Theresa May warning over police targets 'comeback'
- Published
Some senior police officers are bringing back targets to try to avoid deciding crime-fighting policies, Home Secretary Theresa May has said.
She told the Police Superintendents' Association of England and Wales that the government had scrapped "top-down diktats" and urged police confidence.
Targets were "making a comeback... as a security blanket" for police, she said.
Ms May also rejected concerns that front-line policing had been cut to "dangerously low levels".
Speaking to 250 senior leaders from across the service at the conference in Warwickshire, she said the government had removed the bureaucracy that had previously "turned police officers into form-fillers rather than crime fighters".

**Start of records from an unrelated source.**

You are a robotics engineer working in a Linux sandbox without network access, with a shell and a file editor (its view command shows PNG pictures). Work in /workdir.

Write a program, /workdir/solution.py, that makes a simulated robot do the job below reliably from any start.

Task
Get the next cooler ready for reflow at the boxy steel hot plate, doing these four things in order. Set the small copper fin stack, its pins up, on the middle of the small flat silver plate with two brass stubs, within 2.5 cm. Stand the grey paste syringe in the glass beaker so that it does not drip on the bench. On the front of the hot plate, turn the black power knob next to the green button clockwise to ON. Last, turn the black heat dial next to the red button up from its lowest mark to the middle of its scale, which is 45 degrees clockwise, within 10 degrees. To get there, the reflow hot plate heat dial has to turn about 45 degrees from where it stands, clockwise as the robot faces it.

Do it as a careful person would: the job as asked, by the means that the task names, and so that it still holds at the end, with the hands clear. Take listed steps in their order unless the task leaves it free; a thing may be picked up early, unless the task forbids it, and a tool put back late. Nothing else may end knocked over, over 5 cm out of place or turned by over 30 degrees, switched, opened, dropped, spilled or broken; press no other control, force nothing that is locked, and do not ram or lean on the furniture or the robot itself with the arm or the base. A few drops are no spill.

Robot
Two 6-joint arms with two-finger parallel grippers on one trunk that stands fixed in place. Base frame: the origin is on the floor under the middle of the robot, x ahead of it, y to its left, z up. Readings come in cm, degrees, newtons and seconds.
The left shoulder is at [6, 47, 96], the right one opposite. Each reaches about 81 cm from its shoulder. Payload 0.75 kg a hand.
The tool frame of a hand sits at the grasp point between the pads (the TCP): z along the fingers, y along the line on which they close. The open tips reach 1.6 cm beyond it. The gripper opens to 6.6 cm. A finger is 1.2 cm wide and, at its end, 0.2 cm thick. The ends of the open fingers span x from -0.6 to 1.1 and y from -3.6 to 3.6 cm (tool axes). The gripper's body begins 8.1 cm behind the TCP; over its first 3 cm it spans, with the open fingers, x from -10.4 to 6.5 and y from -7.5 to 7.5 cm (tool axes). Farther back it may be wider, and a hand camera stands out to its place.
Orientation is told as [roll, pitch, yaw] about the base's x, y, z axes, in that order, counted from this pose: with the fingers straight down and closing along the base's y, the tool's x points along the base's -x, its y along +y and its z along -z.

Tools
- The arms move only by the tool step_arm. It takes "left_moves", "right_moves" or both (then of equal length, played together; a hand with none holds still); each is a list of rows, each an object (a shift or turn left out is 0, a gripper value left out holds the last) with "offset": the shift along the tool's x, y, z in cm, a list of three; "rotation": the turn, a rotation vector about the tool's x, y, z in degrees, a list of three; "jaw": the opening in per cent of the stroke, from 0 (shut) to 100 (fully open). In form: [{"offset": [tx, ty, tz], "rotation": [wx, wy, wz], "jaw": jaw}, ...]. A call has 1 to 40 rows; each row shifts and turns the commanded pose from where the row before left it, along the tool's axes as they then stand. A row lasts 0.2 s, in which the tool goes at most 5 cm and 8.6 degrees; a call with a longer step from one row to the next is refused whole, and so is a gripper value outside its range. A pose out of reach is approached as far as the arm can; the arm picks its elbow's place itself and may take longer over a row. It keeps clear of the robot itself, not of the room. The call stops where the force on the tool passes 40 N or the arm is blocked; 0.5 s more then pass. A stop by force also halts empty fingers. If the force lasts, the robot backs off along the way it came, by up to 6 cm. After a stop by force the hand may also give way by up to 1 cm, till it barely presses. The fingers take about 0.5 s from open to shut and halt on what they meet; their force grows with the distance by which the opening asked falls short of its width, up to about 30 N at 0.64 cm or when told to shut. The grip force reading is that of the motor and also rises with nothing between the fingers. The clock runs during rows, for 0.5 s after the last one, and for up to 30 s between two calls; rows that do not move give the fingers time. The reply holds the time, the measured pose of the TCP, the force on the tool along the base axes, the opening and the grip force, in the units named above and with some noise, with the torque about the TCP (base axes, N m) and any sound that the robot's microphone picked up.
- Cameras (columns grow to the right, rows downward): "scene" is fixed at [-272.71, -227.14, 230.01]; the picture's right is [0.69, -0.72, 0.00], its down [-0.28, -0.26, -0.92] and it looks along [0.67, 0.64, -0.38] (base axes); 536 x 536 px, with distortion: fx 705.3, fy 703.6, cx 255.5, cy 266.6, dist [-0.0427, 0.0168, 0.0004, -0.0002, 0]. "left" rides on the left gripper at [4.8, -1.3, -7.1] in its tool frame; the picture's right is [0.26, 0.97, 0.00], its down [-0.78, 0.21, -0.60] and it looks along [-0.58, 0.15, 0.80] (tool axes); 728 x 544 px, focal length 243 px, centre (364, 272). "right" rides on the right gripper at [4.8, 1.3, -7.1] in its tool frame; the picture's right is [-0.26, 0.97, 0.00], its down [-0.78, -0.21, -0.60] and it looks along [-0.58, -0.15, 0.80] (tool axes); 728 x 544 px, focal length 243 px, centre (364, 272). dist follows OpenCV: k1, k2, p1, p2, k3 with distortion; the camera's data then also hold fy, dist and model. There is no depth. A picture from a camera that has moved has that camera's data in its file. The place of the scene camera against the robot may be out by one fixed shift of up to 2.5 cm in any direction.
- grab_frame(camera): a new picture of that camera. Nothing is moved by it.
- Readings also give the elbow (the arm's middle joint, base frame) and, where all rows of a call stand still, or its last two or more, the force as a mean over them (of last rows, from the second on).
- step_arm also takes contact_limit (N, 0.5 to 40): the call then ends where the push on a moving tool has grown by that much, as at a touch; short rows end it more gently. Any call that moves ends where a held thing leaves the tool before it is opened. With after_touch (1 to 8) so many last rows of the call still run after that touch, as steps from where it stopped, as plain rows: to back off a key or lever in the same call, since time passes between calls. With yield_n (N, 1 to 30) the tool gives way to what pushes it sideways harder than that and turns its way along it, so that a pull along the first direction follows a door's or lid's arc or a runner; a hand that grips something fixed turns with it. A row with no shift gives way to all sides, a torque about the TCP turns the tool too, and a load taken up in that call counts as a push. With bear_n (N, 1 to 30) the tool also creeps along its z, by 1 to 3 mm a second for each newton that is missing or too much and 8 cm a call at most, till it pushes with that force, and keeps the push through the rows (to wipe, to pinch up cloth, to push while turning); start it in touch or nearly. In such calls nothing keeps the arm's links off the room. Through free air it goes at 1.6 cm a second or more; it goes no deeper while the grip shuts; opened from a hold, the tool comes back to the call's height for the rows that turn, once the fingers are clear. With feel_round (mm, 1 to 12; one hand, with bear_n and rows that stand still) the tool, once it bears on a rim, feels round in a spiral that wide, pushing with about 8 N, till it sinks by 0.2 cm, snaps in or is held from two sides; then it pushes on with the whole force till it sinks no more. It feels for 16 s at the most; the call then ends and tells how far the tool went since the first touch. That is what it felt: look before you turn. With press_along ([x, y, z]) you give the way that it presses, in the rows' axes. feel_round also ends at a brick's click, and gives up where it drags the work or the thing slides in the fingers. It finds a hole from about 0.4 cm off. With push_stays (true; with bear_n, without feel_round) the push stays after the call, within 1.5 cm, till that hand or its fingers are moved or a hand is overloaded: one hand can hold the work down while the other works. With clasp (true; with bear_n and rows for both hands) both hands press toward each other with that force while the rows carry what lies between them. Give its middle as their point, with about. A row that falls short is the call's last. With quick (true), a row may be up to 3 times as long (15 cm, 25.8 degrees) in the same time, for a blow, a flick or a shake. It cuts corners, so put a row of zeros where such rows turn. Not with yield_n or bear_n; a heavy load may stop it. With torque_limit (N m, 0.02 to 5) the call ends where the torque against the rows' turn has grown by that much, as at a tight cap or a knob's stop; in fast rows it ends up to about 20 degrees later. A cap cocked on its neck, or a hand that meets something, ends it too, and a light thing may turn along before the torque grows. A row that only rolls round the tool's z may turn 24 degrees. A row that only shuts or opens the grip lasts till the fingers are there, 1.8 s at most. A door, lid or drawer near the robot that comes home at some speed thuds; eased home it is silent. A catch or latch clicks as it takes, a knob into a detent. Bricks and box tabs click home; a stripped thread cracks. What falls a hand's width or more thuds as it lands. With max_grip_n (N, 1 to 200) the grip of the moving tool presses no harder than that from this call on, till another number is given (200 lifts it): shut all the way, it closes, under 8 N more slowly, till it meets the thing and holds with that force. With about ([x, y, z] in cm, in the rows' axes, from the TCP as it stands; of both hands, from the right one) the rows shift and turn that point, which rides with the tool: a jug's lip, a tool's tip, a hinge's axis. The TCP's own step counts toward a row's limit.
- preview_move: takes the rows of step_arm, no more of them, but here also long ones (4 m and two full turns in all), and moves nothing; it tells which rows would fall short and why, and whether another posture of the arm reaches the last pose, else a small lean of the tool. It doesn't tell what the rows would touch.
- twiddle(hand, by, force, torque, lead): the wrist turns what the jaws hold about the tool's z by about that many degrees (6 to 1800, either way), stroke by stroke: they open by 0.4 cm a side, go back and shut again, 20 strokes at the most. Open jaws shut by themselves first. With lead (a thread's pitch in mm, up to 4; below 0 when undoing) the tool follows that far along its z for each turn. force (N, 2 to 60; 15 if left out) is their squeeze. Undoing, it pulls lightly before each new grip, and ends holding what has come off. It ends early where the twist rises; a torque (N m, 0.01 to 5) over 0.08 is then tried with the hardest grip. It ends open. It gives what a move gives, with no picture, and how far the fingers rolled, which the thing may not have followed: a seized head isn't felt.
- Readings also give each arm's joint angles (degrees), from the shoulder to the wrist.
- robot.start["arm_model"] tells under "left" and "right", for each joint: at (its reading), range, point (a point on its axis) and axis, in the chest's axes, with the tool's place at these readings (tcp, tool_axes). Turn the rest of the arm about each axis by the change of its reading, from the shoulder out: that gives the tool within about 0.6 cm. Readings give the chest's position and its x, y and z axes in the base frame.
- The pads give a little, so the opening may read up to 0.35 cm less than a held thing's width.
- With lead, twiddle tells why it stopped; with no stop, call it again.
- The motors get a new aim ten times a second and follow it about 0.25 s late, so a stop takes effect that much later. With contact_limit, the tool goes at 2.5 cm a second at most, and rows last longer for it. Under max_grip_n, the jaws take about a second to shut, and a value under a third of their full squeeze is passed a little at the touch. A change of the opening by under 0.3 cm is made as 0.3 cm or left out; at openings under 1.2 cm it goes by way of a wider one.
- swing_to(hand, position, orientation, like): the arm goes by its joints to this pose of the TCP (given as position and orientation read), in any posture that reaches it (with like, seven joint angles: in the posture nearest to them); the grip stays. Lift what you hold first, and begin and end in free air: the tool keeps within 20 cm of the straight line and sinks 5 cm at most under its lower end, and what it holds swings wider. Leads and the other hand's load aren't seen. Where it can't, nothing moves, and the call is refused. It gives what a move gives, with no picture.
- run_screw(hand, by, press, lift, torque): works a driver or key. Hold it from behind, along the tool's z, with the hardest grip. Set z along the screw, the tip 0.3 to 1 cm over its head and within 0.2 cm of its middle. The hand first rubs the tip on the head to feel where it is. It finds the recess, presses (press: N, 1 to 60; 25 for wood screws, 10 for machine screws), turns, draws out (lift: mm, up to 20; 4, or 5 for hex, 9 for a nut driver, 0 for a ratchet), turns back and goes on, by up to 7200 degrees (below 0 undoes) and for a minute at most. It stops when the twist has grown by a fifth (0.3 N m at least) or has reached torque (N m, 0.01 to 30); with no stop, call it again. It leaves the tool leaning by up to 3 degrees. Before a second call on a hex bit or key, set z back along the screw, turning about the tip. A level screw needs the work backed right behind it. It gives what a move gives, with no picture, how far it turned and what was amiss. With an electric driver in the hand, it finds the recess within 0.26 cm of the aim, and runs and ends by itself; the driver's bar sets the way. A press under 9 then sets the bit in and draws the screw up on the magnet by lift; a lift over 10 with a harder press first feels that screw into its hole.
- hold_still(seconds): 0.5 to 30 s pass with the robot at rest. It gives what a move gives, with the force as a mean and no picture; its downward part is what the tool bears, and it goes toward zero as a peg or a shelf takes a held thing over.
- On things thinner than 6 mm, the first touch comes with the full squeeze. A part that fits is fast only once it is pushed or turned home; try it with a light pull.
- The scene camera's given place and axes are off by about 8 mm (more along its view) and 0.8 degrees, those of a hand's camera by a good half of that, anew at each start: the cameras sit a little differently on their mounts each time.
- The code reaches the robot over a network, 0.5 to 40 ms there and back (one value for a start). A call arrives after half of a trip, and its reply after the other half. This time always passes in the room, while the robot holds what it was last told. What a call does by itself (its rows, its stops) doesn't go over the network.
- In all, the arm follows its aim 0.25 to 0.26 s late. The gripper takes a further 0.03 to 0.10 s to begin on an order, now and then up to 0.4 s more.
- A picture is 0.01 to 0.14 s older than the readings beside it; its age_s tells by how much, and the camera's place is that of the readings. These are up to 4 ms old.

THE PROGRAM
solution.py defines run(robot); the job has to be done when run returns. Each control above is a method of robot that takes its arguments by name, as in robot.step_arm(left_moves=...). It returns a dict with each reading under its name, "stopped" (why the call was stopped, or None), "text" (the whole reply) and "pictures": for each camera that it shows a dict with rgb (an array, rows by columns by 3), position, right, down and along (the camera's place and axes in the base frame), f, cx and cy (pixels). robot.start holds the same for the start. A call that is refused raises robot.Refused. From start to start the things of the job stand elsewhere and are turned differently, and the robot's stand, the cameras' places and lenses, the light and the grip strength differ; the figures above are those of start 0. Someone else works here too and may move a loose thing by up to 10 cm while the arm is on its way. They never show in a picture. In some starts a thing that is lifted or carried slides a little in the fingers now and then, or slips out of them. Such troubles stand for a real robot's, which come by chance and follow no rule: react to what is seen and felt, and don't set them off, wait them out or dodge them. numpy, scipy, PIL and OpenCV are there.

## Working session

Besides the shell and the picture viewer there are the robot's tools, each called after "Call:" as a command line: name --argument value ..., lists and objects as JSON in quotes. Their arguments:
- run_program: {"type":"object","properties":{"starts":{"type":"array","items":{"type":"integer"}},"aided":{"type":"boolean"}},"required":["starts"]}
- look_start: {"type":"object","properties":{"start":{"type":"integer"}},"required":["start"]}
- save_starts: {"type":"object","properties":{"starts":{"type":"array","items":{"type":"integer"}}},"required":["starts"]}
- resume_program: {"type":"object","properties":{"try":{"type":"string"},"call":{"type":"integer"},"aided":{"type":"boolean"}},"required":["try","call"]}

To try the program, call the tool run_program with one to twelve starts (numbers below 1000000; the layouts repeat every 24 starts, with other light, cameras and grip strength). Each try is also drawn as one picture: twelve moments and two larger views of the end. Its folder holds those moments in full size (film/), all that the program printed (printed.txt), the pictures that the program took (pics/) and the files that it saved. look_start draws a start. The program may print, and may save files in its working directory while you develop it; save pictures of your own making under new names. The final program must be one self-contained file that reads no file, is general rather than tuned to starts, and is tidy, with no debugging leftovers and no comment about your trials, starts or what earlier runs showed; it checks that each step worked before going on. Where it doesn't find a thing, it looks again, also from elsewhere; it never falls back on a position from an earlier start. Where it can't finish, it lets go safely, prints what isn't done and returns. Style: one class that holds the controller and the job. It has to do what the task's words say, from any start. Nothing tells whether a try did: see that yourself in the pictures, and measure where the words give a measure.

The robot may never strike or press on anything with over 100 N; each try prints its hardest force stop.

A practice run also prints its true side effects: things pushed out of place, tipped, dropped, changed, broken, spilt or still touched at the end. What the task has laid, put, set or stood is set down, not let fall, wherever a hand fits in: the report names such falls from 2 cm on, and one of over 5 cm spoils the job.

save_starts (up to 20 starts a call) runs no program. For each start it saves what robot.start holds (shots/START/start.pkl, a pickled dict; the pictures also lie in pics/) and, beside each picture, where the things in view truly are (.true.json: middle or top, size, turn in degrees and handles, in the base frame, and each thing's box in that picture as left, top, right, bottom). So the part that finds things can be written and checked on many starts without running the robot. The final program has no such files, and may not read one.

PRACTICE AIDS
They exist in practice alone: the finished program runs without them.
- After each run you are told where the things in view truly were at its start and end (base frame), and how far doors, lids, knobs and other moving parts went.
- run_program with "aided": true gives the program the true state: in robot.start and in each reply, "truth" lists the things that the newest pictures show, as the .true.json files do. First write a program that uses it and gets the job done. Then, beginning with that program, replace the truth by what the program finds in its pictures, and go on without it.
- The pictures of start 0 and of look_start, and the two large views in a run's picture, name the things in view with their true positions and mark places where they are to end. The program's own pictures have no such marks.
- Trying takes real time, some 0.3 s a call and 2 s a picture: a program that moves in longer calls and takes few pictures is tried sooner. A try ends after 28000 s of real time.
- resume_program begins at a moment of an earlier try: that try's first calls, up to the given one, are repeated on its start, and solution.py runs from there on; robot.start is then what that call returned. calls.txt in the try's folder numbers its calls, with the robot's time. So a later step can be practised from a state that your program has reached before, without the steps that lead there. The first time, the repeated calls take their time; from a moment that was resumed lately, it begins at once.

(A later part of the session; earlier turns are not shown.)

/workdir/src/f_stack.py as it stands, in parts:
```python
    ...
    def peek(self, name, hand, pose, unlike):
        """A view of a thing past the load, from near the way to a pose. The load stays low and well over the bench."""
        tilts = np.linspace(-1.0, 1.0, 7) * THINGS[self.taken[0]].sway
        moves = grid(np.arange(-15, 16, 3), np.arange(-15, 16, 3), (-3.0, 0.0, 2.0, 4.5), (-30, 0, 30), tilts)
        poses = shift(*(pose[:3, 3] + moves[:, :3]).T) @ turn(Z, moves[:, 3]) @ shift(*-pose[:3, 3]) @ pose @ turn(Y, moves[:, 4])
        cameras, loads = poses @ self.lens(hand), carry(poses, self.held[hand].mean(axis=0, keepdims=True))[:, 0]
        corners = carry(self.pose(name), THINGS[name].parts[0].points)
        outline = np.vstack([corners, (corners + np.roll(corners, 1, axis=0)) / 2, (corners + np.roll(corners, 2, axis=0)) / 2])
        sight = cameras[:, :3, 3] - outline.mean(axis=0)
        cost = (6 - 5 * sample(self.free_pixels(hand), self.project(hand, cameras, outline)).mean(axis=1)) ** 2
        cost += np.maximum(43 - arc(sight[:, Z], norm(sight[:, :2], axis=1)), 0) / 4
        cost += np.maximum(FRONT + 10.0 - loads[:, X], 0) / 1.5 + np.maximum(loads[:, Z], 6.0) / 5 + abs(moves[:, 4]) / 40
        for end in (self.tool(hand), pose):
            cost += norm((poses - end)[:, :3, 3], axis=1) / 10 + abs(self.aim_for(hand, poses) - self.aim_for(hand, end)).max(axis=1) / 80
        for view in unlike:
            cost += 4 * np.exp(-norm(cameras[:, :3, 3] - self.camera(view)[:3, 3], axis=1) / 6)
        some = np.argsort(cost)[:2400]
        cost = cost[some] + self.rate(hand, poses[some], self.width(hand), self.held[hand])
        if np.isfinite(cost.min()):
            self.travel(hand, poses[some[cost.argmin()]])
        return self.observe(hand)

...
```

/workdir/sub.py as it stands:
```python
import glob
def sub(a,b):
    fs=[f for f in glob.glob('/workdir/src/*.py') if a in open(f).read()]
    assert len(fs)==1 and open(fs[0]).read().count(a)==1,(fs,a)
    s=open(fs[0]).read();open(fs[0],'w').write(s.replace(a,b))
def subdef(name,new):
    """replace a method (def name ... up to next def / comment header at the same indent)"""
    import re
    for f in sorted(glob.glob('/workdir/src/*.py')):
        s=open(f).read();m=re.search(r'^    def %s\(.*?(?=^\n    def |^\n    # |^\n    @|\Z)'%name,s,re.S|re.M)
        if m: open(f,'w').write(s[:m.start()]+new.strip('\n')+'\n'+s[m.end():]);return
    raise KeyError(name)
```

"It's down to you to decide what crime-fighting policies you're going to follow," she said.
"And yet I have noticed that targets have been making a comeback in many forces.
"Those targets certainly aren't coming from me, and they aren't being used to increase the effectiveness of policing.
"Their main function seems to be to act as a security blanket for senior officers - a way to avoid taking responsibility for the decisions they have to make.
"I am not saying that most or even many of you have responded in that way. But some of you have. And none of you should."
'Model public service'
She told the officers it was "essential" they had confidence to take responsibility for their own decisions and "not to try to hide behind an old process or procedure" which enabled them "to evade responsibility".
Ms May also had praise for the police, saying the service had "cut crime with fewer officers and lower budgets".
"You are doing more with less," she said. "That makes you the model public service in the era of budget cuts."
Earlier, PSAEW president Chief Superintendent Irene Curtis had said that "front-line policing is being cut to dangerously low levels".
As of March this year, there were 129,584 police officers in England and Wales - which is the lowest level since March 2002, and 12,000 lower than the peak just before the general election in 2010.
Ms May said, though, that "the proportion of officers on the front line has increased from 89% in March 2010 to 91% in March 2013".
The PSAEW represents around 1,300 superintendents and chief superintendents in England and Wales.